The JobTracker is single point of failure for the Hadoop MapReduce service. If it goes down, all running jobs are halted.


Client applications submit jobs to the Job tracker.
 The JobTracker talks to the NameNode to determine the location of the data
 The JobTracker locates TaskTracker nodes with available slots at or near the data
 The JobTracker submits the work to the chosen TaskTracker nodes.
 The TaskTracker nodes are monitored. If they do not submit heartbeat signals often enough, they are deemed to have failed and the work is scheduled on a different TaskTracker.
 A TaskTracker will notify the JobTracker when a task fails. The JobTracker decides what to do then: it may resubmit the job elsewhere, it may mark that specific record as something to avoid, and it may may even blacklist the TaskTracker as unreliable.
 When the work is completed, the JobTracker updates its status.
 Client applications can poll the JobTracker for information.

How many instances of JobTracker can run on a Hadoop Cluser?
Only one

What happens if number of reducers are 0?
In this case the outputs of the map-tasks go directly to the FileSystem, into the output path set by setOutputPath(Path). The framework does not sort the map-outputs before writing them out to the FileSystem.

It can be possible that a Job has 0 reducers?
It is legal to set the number of reduce-tasks to zero if no reduction is desired.

How many Reducers should be configured?

The right number of reduces seems to be 0.95 or 1.75 multiplied by (<no. of nodes> * mapreduce.tasktracker.reduce.tasks.maximum).
With 0.95 all of the reduces can launch immediately and start transfering map outputs as the maps finish. With 1.75 the faster nodes will finish their first round of reduces and launch a second wave of reduces doing a much better job of load balancing. Increasing the number of reduces increases the framework overhead, but increases load balancing and lowers the cost of failures.
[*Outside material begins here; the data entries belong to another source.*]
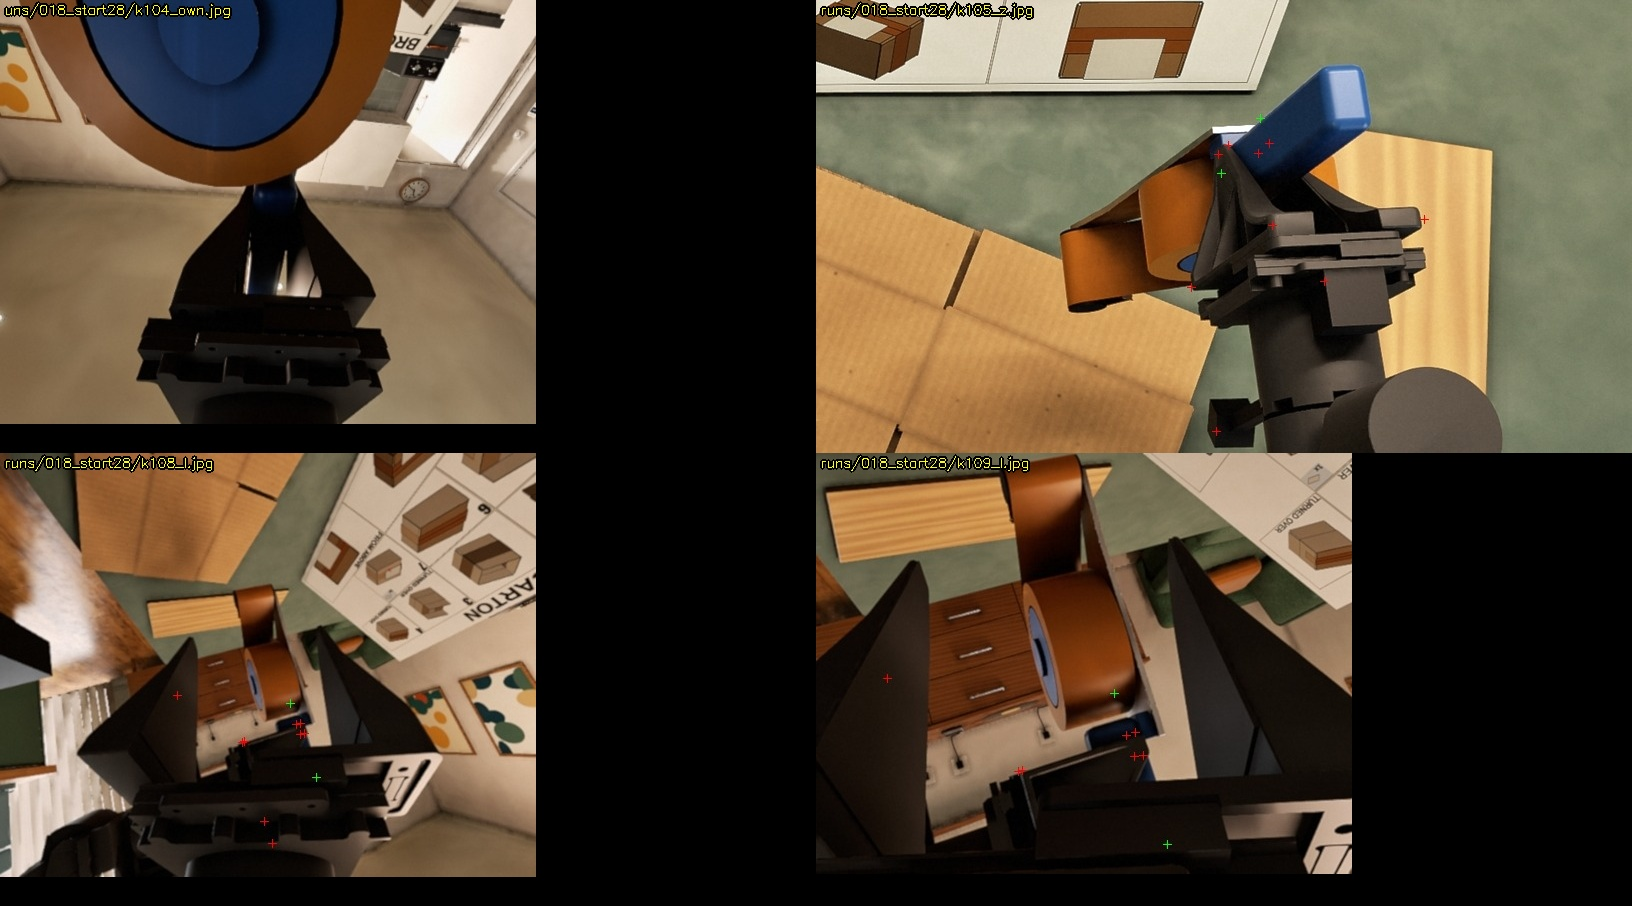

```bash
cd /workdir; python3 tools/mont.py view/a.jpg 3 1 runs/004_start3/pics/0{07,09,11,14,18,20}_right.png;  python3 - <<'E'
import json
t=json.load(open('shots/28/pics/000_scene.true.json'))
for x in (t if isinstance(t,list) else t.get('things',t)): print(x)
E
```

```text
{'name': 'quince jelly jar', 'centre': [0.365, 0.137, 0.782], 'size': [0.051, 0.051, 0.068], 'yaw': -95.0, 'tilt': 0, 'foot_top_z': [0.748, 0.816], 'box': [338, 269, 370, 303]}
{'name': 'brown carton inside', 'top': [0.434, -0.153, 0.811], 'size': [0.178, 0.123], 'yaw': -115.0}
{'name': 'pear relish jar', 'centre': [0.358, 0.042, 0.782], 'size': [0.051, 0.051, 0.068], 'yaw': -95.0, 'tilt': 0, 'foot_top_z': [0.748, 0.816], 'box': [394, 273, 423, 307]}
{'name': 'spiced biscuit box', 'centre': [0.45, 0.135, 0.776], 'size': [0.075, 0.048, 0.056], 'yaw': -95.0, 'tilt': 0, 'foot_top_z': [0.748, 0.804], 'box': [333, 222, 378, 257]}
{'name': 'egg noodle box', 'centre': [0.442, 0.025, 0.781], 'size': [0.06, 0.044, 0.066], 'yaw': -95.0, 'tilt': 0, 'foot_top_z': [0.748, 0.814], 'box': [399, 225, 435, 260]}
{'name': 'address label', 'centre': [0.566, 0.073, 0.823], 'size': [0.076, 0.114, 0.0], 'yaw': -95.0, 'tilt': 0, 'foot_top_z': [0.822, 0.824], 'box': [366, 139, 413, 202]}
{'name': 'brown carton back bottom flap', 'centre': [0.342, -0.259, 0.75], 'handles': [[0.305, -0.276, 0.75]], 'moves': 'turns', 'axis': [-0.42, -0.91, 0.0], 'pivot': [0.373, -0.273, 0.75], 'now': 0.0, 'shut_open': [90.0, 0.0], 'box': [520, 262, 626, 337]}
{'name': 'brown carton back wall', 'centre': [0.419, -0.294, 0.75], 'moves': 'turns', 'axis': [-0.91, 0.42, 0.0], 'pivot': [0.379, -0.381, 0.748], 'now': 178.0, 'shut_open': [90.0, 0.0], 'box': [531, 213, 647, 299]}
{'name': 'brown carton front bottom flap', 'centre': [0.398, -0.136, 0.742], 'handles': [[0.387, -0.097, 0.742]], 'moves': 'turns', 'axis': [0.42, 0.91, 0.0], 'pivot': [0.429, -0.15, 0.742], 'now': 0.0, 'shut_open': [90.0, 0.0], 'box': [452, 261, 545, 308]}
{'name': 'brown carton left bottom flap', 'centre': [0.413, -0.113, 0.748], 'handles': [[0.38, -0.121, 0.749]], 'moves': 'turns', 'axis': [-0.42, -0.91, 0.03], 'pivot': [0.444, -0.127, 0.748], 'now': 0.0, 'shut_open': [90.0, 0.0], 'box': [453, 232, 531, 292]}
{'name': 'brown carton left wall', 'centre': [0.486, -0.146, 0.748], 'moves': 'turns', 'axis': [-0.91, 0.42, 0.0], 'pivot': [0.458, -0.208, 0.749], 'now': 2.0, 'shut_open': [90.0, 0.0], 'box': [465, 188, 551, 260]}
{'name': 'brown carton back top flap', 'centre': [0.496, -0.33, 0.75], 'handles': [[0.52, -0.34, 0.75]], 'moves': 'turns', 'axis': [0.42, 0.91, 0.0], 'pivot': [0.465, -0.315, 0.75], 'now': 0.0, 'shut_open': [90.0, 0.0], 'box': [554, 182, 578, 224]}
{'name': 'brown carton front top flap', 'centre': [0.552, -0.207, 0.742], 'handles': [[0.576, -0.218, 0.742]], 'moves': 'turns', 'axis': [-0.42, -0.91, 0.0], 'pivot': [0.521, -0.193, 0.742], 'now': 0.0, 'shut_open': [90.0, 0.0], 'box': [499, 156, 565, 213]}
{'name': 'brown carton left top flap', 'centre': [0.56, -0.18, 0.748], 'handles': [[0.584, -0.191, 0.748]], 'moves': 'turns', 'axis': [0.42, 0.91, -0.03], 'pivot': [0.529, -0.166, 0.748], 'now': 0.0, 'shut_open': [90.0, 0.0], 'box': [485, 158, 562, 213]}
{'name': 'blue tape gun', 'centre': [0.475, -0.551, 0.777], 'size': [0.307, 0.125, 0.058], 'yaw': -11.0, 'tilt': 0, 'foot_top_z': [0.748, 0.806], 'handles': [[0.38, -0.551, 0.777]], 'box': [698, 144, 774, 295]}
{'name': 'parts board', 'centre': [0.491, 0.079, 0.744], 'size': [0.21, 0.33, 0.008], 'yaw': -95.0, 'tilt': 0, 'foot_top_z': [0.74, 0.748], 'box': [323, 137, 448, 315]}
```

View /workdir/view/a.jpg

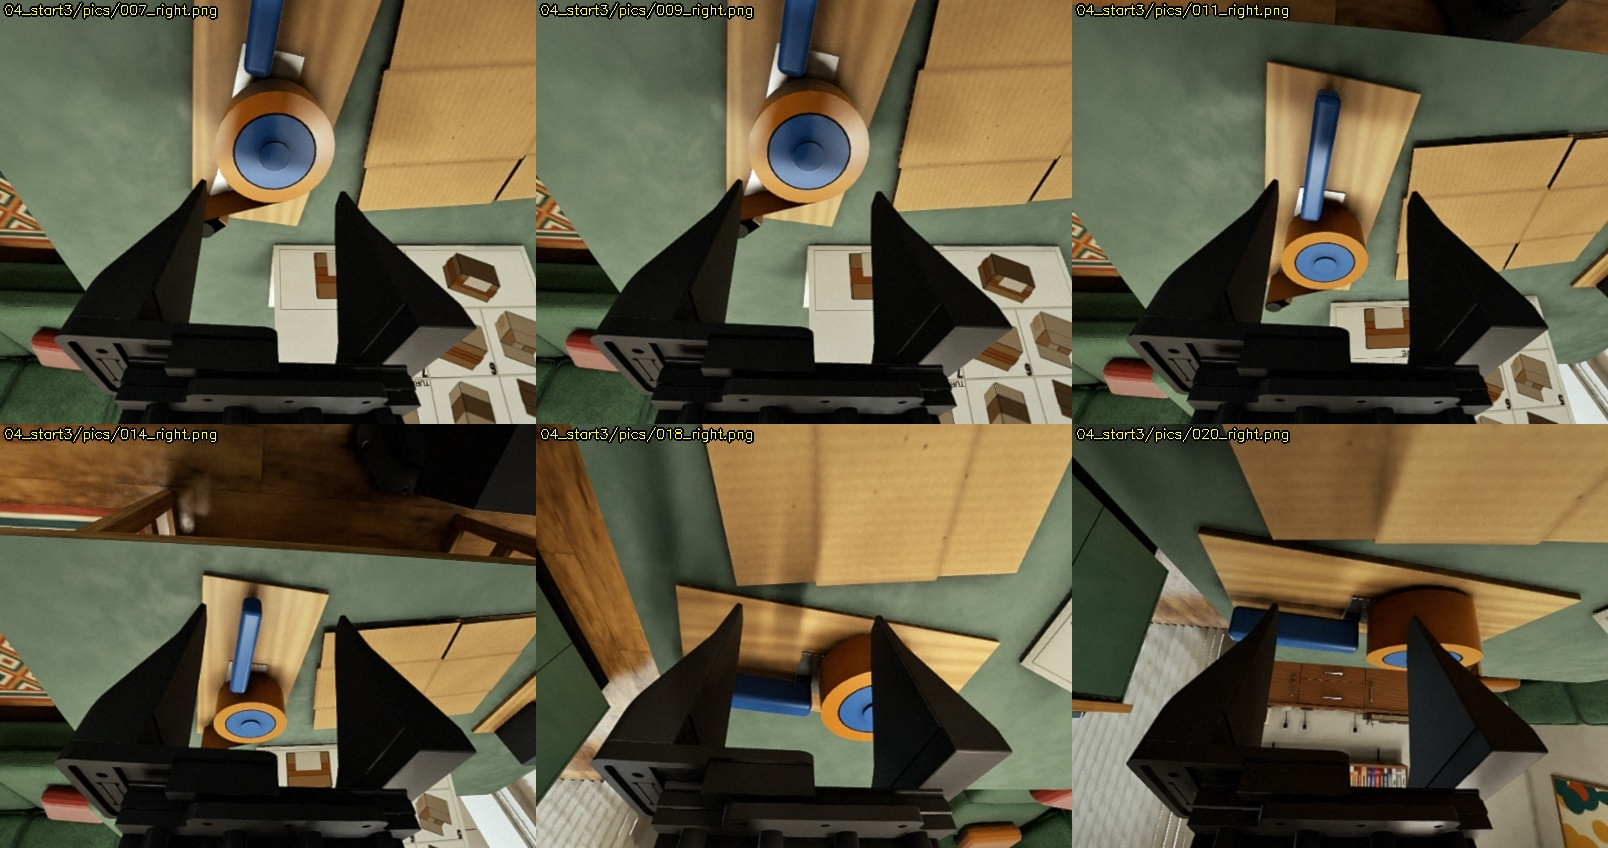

What is reduce phase of a Reducer?
In this phase the reduce(MapOutKeyType, Iterable, Context) method is called for each pair in the grouped inputs. The output of the reduce task is typically written to the FileSystem via Context.write(ReduceOutKeyType, ReduceOutValType). Applications can use the Context to report progress, set application-level status messages and update Counters, or just indicate that they are alive. The output of the Reducer is not sorted.
Explain the Reducer’s Sort phase?
The framework groups Reducer inputs by keys (since different mappers may have output the same key) in this stage. The shuffle and sort phases occur simultaneously; while map-outputs are being fetched they are merged (It is similar to merge-sort).

How shuffle works?
Input to the Reducer is the sorted output of the mappers. In this phase the framework fetches the relevant partition of the output of all the mappers, via HTTP.

The primary phases of the Reducer?
Shuffle, Sort and Reduce

Explain the core methods of the Reducer?
The API of Reducer is very similar to that of Mapper, there's a run() method that receives a Context containing the job's configuration as well as interfacing methods that return data from the reducer itself back to the framework. The run() method calls setup() once, reduce() once for each key associated with the reduce task, and cleanup() once at the end. Each of these methods can access the job's configuration data by using Context.getConfiguration().
As in Mapper, any or all of these methods can be overridden with custom implementations. If none of these methods are overridden, the default reducer operation is the identity function; values are passed through without further processing.
The heart of Reducer is its reduce() method. This is called once per key; the second argument is an Iterable which returns all the values associated with that key.